From the blog: ON ART AND AESTHETICS |
I started thinking about the inability for the organization to improve their agile maturity when fellow agilest David Koontz posted an article from the Harvard Business review about the failure of digital transformation at many firms. It opened my eyes. I then noticed a new book published by the author Nassim Nicholas Taleb called “Skin in the Game,” about the uneven relationships we create in the labor market. The most telling passage was the following.
“True, a contractor has a downside, a financial penalty that can be built into the contract, in addition to reputational costs. But consider that an employee will always have more risk. And conditional on someone being an employee, such a person will be risk-averse. By being employees they signal a certain type of domestication.”
In short, being an employee of a large company creates people afraid of risk and rocking the boat. The company through its leadership and culture incentivizes particular behavior. The employee trades their skills and dependability in exchange for a paycheck. It creates situations where conscientious people tolerate ignorance and inefficiency because they say, “…that is how we have always done it.” Thanks to this submissiveness large firms stagnate and die.

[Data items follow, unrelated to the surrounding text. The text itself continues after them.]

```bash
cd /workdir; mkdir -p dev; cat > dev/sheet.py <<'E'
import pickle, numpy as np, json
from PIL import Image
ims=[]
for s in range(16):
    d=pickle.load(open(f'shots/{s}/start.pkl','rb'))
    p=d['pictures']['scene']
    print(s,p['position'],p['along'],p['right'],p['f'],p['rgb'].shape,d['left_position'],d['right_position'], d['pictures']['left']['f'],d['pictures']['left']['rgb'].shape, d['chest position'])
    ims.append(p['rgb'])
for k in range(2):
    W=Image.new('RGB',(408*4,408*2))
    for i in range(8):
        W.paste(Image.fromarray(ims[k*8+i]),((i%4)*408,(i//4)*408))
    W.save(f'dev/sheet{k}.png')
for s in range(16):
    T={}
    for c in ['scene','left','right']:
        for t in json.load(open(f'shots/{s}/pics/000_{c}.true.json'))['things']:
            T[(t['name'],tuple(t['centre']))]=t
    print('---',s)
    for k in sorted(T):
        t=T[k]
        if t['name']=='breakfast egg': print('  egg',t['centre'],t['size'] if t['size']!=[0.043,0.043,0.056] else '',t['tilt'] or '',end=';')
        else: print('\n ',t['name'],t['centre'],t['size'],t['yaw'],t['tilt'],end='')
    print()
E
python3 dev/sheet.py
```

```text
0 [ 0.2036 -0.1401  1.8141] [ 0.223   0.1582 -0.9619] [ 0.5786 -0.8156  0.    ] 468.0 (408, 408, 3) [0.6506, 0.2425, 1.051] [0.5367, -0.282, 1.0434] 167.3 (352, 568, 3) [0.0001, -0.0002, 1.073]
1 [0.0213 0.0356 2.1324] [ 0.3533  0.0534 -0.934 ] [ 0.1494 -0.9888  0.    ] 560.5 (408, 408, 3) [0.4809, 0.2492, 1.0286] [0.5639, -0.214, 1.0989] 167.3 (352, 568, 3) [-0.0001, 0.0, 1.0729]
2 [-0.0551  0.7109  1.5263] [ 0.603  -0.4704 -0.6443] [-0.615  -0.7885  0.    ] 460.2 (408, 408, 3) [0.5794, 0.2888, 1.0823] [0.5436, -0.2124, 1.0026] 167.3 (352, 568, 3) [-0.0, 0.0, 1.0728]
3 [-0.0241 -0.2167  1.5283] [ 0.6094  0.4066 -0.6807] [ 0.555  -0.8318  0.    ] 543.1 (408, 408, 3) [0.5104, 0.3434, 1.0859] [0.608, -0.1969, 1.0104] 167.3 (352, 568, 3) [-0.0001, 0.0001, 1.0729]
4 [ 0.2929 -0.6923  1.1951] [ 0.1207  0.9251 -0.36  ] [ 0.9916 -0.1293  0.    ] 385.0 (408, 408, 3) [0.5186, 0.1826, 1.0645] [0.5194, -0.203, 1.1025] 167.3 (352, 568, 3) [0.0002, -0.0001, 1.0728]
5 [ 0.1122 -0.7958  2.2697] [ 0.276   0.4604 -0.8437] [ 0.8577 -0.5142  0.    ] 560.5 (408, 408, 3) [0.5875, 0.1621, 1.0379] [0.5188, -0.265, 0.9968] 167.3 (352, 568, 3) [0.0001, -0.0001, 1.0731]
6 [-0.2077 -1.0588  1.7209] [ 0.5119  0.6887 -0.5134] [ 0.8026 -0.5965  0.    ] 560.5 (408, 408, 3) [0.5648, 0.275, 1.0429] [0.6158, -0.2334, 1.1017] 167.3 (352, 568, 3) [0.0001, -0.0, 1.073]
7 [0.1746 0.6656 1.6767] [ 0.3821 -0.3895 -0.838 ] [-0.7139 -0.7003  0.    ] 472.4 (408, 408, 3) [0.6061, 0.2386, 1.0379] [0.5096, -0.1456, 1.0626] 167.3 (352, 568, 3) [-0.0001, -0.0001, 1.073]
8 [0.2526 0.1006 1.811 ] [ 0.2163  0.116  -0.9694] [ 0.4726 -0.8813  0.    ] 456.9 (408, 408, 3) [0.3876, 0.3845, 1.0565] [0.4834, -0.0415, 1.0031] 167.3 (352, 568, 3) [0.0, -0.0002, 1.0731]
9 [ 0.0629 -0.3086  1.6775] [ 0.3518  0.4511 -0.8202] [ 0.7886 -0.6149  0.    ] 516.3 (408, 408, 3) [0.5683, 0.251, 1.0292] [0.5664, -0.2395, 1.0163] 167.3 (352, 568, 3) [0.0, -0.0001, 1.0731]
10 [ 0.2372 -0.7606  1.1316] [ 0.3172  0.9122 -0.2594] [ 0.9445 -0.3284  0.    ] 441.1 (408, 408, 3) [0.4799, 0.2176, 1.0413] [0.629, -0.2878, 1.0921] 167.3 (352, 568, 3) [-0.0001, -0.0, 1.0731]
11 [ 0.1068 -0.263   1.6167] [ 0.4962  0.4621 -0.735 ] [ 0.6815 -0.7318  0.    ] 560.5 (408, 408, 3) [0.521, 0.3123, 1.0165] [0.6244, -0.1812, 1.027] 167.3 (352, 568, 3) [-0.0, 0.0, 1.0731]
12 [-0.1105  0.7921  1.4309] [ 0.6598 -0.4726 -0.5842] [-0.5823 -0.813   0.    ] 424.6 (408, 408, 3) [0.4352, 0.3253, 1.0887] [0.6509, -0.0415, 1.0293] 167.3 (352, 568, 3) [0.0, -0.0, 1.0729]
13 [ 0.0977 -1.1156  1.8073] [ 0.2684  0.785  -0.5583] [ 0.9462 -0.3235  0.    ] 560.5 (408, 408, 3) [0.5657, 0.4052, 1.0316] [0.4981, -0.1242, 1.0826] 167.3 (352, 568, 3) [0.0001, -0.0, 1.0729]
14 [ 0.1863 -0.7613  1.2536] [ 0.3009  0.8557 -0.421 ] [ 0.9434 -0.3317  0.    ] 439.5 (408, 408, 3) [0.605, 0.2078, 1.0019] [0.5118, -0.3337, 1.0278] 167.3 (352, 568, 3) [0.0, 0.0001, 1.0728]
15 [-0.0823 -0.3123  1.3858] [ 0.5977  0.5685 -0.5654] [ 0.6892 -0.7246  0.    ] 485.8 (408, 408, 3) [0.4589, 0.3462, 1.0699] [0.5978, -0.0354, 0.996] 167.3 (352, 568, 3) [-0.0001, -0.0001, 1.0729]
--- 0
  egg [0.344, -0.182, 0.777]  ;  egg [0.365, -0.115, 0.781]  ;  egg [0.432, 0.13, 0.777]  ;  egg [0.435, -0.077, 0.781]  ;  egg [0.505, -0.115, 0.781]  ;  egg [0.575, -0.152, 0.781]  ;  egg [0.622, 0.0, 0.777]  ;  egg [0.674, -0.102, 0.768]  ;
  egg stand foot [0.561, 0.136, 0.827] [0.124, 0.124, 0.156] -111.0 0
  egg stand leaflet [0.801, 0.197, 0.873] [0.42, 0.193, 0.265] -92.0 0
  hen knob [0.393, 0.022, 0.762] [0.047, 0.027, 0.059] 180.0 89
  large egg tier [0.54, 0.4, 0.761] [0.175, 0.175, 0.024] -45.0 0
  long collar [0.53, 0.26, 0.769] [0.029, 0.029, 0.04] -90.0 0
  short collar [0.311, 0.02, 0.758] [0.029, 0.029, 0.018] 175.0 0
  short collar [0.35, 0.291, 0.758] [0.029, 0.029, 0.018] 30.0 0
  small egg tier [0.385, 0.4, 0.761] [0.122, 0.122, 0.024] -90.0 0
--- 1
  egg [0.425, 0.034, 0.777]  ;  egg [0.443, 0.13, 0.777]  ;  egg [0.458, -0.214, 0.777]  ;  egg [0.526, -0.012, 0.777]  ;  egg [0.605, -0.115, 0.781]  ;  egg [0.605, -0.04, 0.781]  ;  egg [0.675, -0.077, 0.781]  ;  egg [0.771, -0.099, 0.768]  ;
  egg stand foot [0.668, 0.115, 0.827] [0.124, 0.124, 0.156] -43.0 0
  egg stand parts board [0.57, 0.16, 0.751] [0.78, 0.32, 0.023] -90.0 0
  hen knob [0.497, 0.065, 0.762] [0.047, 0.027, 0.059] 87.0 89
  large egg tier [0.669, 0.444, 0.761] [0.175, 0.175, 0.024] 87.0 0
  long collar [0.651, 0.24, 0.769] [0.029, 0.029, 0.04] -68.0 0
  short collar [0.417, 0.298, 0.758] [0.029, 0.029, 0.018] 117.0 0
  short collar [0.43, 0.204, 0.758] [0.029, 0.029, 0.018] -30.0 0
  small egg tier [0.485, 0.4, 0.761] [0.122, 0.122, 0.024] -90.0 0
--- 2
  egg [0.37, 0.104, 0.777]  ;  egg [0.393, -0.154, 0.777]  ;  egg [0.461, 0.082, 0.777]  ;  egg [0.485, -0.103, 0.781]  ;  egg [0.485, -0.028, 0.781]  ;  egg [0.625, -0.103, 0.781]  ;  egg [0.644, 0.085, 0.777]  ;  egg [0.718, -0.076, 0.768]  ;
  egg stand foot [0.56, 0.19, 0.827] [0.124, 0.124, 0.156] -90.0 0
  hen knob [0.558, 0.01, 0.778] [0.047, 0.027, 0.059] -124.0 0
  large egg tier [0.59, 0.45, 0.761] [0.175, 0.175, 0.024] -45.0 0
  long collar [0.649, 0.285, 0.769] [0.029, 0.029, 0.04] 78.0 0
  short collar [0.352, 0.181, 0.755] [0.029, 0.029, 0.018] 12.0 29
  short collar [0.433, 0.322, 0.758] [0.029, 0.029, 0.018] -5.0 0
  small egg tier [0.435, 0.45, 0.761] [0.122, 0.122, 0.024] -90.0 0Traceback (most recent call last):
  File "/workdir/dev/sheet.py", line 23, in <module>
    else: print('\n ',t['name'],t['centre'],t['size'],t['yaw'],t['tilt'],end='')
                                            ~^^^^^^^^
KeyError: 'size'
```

It also explains to me why agile coaches are contractors. In the words of Ken Schwaber, agile holds a mirror up to an organization. Many organizations are not equipped professionally or psychologically to look at that reflection because they would see the incentives they have created are perverse and the services they offer are not meeting customer needs. It is like being in the Jean-Paul Sartre novel “Nausea.” The world we know crumbles away, and we see the disorienting reality of how things are working. Confronted with this we have three choices:
- Wallow in despair and impotence
- Ignore the truth and pretend nothing has happened
- Take action and try to make change
The modern corporation incentivizes employees to make the first two choices. Those who choose the third option either quit or the company fires them.
So as a scrum master or agile coach we are stuck making a change at the margins and moving on when we cannot do anymore. The global economy continues to spin, and nothing seems to change. It is easy to get discouraged, but the size and diversity of the agile reformation continue to grow. According to Scrum.org, over 100,000 people are trained at Scrum. Figures from the Agile Alliance and Scrum Alliance are harder to come by, but eighteen years ago the manifesto began with fifteen people in a ski lodge. The growth of the movement has been increasing and today’s consultants and practitioners will become tomorrow’s managers, directors, and executives. It is a matter of time, and the Agile reformation will be driving reform inside the business establishment.
So perverse incentives prevent businesses from being more innovative and agile. The good news is the agile reformation is growing and with this growth will come increasing acceptance. It will not be easy, but it will be worth it.